Ашихмин дернулся всем корпусом, как будто его током ударило, и тоже с некоторым удивлением посмотрел на Успенского, но ответил без тени смущения:
– Это не имеет значения. Мы с вами разговариваем, как люди, стоящие по разные стороны баррикад.
– Нет, все имеет значение! Когда мы сражались на этих баррикадах, мы не представляли, что от нашего имени будут выбрасывать из домов стариков и крестьянских детей во имя будущего прогресса.
– Это не крестьяне, а кулаки! Разница!
– Какая? Кто ее определил? Что Ленин говорил? Одно дело – дореволюционный кулак, совсем иное дело – послереволюционный. Земельные наделы по едокам нарезаны. Если все его богатство от собственного труда да от казенного надела, так что это за кулак?
– Вы не путайте тот период с нынешним! Обстановка обострилась, понятно? И нечего за Ленина прятаться…
– Я по существу говорю. Где, с какой коровы кончается крестьянин-середняк, а начинается кулак? С какого волоса начинается лысина? Где тот устав или хотя бы бумажная директива, которая определила бы размер кулацкого хозяйства? Раньше в России кулаком назывался барышник, ростовщик, перекупщик, а не хлебороб. Загляните хоть в словарь Даля.

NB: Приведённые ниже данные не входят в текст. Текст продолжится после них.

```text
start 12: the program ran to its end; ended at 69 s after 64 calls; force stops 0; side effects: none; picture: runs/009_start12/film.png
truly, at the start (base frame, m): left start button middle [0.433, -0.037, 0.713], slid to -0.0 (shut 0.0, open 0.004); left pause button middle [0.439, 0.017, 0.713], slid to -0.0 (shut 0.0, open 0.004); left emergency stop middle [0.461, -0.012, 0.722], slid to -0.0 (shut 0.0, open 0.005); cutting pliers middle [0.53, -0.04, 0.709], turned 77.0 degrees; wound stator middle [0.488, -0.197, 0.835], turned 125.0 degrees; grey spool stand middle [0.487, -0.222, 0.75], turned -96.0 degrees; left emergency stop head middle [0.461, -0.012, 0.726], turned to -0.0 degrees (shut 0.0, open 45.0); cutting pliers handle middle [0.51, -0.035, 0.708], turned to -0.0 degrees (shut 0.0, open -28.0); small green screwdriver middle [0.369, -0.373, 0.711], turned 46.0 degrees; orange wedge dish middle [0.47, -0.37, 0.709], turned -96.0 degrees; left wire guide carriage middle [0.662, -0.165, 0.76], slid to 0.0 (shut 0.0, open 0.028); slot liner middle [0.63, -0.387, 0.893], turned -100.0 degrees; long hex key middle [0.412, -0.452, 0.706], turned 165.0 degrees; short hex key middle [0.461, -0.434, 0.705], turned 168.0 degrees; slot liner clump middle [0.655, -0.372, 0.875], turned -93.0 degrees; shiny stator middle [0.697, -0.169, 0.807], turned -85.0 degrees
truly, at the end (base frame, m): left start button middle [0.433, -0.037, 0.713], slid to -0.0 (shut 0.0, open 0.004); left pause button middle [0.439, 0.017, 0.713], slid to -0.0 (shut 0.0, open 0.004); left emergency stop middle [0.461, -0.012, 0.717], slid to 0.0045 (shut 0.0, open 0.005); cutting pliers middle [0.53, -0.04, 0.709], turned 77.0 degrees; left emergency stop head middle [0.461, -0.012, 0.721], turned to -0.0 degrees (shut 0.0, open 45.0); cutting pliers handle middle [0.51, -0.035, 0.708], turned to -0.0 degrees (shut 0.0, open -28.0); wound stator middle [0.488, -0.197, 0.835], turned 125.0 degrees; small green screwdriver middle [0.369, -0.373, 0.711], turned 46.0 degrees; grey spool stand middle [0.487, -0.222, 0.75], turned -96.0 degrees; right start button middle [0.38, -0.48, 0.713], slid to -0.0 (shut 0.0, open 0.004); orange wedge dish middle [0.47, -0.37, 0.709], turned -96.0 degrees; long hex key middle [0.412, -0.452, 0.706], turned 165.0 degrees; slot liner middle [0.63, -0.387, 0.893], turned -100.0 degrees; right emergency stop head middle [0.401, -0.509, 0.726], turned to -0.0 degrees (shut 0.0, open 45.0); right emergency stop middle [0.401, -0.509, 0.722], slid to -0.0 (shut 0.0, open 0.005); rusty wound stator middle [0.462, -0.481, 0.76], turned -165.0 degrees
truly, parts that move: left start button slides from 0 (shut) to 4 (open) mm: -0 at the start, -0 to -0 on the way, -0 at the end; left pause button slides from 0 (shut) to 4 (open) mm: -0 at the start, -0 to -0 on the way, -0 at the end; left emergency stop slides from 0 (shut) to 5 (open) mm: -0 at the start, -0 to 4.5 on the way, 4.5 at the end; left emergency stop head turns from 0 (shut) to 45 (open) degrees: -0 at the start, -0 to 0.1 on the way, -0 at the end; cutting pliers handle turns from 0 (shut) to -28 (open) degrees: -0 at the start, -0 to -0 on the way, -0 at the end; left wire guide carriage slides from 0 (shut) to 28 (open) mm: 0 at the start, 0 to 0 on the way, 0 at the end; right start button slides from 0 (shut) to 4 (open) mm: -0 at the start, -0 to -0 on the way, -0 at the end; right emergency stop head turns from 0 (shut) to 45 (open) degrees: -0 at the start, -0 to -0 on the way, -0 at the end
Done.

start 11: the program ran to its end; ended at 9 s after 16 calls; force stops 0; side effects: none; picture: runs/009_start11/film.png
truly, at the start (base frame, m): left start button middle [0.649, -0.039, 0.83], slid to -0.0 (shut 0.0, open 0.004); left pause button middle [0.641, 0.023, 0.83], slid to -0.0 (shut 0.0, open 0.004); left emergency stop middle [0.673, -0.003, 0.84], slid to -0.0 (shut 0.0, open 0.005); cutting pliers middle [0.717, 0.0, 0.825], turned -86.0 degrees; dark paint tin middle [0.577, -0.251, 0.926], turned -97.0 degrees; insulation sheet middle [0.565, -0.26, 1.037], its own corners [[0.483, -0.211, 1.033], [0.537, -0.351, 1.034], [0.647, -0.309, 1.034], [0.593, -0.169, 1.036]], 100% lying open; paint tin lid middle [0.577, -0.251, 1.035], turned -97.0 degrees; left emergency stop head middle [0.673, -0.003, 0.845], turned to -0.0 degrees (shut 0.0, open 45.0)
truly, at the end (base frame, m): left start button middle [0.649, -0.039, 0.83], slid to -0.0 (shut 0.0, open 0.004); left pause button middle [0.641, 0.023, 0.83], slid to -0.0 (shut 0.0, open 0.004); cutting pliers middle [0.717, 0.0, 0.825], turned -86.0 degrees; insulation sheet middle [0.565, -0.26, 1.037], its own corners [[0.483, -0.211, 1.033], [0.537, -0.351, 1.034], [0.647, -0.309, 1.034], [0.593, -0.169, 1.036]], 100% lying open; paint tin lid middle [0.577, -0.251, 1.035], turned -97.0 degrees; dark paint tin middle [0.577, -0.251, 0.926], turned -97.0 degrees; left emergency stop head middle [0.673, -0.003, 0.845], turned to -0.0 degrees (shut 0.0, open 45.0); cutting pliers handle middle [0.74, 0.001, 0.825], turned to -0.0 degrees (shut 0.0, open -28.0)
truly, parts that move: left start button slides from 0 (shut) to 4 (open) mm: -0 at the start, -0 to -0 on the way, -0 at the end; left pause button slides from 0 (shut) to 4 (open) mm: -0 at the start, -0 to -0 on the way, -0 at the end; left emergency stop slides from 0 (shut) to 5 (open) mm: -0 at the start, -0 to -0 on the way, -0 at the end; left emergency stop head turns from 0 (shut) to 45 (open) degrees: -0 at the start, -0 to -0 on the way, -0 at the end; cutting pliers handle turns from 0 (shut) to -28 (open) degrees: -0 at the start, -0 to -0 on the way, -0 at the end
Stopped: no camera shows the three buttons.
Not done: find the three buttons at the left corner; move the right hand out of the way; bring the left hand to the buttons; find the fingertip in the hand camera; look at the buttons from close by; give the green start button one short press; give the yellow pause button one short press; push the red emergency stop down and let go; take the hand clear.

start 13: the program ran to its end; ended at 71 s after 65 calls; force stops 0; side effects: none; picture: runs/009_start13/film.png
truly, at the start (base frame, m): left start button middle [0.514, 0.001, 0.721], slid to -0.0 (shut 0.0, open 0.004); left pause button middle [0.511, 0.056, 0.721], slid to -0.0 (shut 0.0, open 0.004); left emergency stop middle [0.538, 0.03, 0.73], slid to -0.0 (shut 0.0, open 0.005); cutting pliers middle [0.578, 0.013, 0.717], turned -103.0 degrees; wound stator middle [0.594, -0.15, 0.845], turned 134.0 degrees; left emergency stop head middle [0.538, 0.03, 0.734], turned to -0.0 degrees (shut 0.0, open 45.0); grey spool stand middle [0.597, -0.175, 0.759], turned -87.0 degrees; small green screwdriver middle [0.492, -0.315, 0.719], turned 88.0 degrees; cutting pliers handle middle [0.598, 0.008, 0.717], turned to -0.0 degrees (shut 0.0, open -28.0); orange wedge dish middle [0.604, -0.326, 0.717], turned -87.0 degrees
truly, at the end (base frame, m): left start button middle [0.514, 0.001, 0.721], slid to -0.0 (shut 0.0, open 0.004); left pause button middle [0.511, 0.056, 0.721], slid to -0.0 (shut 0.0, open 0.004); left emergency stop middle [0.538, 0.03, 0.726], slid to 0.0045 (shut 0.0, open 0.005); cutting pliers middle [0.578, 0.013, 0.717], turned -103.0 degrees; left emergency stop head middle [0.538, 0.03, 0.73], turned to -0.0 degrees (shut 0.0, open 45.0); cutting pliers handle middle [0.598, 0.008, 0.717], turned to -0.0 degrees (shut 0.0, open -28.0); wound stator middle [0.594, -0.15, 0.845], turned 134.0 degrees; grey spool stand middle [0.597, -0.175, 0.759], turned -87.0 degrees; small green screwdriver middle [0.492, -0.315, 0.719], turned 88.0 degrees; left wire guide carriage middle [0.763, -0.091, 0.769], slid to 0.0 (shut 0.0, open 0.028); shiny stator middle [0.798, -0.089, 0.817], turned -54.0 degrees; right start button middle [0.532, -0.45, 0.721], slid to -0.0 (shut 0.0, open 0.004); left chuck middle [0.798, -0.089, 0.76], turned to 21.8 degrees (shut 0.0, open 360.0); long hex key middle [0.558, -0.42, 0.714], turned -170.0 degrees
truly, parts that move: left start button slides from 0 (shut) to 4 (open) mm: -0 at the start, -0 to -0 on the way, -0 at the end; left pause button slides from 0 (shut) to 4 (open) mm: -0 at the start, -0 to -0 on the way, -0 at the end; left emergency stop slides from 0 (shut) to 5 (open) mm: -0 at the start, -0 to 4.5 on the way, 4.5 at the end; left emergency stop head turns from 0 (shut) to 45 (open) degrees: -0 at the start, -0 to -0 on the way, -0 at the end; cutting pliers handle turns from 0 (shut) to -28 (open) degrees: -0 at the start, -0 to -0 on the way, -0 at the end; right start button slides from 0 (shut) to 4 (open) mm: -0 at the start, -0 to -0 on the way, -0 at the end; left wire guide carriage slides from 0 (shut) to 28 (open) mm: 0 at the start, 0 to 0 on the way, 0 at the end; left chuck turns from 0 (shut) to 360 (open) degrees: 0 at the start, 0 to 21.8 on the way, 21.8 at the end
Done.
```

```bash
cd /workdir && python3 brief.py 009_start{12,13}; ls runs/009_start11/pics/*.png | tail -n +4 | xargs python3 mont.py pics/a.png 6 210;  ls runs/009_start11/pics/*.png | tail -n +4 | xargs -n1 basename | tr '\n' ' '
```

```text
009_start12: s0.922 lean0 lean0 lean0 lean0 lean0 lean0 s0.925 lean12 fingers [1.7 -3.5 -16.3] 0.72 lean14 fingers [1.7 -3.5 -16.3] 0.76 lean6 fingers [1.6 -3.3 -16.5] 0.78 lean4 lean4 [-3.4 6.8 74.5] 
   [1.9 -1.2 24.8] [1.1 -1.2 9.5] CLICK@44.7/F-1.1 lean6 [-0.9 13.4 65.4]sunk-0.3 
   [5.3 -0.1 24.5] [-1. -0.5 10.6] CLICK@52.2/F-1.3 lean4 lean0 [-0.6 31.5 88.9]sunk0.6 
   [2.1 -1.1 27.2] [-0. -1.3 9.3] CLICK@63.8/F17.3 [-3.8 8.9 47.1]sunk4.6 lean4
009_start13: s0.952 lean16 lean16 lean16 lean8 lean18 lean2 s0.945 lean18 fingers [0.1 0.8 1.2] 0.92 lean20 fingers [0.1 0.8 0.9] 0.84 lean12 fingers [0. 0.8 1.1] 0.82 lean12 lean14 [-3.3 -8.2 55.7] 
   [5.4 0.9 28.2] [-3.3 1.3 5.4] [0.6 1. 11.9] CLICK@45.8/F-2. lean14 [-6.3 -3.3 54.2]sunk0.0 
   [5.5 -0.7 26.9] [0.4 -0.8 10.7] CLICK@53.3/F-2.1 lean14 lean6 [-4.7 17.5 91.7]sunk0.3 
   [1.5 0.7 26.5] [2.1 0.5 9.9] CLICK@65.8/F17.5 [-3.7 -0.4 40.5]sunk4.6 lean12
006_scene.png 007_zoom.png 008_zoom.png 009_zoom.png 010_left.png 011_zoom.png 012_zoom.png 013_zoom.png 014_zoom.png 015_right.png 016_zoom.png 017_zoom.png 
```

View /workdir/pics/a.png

– Ваш Даль – реакционер! И словарь его устарел, – кричал Ашихмин. – А кулак и богатей – один черт. Это и так всем понятно.
– Вам все едино, лишь бы в расход пустить. Но даже если он кулак и богатей… Надо доказать его вину! А за что мучаются дети?
– Он эксплуатировал других и наживался за счет народа!
– Кто, Лопатин? Тот, что выброшен вами из дому? Да он не только что других нанимать, лошадей и то подменять готов был своим горбом.
– Он хлебные излишки отказался сдавать!
– У него не было такого хлеба. Вы его не спрашивали, чем он заплатит, когда накладывали так называемые излишки.
– Не мы накладывали, а группа бедноты.
– Вот именно – группа! Да еще по вашей указке. А село спросили? На общем собрании голосовали, прежде чем выбрасывать Лопатина из дому? А ведь он равноправный член нашего общества. Его даже голоса не лишали. То, что вы совершили над этой семьей, называется беззаконием!
– Как вы смеете! С чьего голоса вы поете? – Ашихмин стукнул кулаком об стол, вскочил с табуретки, сделался весь красный, глаза его бешено метались с Успенского на всех остальных, как бы требуя броситься на этого человека, связать его, скрутить и выбросить вон.
Успенский тоже вскочил, так что табуретка отлетела от него, опрокинувшись с грохотом.
– Я голоса взаймы не беру и свой голос не продаю! Готов доказывать где угодно, что вы совершили беззаконие.
– Беззаконие? Я?!
– Да, вы…
Ашихмин, худой, маленький, с пылающим лицом, того и гляди – черные волосы его задымятся, приподнявшись на носках, потрясая сухими жилистыми кулачками, кричал:
– Да вы!.. Вы правый либерал, жалкий последыш Бухарина. Кулацкий адвокат! Да вы опаснее открытого врага. Вы подтачиваете, как черви, революционный порыв рабочего класса, отравляете волю масс своим ядовитым сомнением, неверием в наши темпы, задачи, конечные цели… Да вы…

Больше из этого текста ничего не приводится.